Art & Writing: Galleries & Agents

I’ve been mulling over this one for a little while. (Admittedly I also forgot to write this for a little while, but let’s just go with mulling it over, eh?) A conversation with a friend while on holiday sparked off some interesting comparisons between the publishing world and the art world. (There may have been a glass of wine or two involved. We were in France, after all.)

While writing is an art, it is also a craft. It is also a very hard job that you have to do every day. But then, no artist steps up to a canvas and produces a masterpiece on their first attempt. Practice practice practice, preliminary sketches, balled up bits of paper in the corner… it all sounds terribly familiar, doesn’t it? 😉

But where the analogy really came together as we talked was in terms of finding an agent, of selling a novel, the business end. Continue reading Art & Writing: Galleries & Agents

Musings on Peter Pan

A friend gave me a copy of “Peter Pan in Scarlet” by Geraldine McCaughrean yesterday. It’s one of those books I’ve toyed with the idea of reading, but something has always stopped me. I started it last night and so far I’m really enjoying it. Really. Such a pleasant surprise.

It got me thinking about a number of things, however. Why was I reluctant to read this book?
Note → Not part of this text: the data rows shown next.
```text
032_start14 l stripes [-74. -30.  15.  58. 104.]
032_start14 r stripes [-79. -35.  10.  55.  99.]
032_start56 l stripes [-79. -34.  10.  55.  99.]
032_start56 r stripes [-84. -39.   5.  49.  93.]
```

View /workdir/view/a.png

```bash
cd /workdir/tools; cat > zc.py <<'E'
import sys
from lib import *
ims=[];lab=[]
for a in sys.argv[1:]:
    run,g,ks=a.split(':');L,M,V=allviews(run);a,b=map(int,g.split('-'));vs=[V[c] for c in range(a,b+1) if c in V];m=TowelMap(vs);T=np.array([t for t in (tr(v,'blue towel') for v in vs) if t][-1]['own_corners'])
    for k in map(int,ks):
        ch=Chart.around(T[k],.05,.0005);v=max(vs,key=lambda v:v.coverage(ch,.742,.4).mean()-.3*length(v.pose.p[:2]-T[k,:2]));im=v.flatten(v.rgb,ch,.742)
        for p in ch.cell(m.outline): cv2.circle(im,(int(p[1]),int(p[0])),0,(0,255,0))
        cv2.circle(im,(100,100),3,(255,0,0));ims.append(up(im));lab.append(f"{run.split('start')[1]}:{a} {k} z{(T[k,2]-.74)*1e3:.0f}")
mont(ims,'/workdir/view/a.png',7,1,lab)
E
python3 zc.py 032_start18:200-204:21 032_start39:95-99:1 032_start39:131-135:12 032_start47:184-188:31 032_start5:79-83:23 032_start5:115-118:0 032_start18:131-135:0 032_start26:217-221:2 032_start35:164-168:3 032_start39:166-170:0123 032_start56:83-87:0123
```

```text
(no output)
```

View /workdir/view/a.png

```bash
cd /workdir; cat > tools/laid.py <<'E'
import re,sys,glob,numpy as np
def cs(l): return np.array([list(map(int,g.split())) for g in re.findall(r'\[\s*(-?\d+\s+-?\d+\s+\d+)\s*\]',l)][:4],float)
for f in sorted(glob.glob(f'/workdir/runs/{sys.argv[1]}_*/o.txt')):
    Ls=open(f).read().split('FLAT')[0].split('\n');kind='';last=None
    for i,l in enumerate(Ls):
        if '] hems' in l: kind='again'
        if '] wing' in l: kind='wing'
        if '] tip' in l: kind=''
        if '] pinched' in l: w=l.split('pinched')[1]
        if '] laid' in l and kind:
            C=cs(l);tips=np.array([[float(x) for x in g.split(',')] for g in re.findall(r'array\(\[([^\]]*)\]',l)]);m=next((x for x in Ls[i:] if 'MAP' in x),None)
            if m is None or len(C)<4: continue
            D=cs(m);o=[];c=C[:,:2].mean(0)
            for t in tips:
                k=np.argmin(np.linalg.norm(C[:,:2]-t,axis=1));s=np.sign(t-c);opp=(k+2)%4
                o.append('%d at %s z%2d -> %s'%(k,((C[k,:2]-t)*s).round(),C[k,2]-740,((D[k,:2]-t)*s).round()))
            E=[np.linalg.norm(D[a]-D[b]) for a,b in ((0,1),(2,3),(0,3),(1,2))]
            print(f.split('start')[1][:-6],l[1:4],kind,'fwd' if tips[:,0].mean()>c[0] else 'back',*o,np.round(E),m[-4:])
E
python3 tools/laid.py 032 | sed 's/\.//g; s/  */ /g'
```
A number of reasons I suppose, chief among them being the fact that I love Peter Pan. LOVE. Almost as much as I love Robin Hood (I’m also strangely reluctant to see the new Robin Hood film). And in my love of Peter Pan I’m reluctant to see that character mangled. Again.

If you haven’t read Barrie’s Peter Pan, (or Peter Pan and Wendy) you should. Not that I am a purist but Peter embodies something about childhood, youth and the wild that I think gets missed in most of the interpretations. You see, Peter, while a hero, a marvellous boy, a dazzling exciting friend, is not a very safe person to be around. And that makes adults very uncomfortable.

Peter is dangerous because Peter has no concept of death. Nor of injury or disaster. Peter can’t conceive of anything “bad” happening because it doesn’t happen to him. Ever. “To die would be an awfully big adventure” he says. And that is that. Prepared with these words, assured of his own continued existence even beyond death (because nothing, not even death, can destroy Peter), he puts fear aside. And of course survives.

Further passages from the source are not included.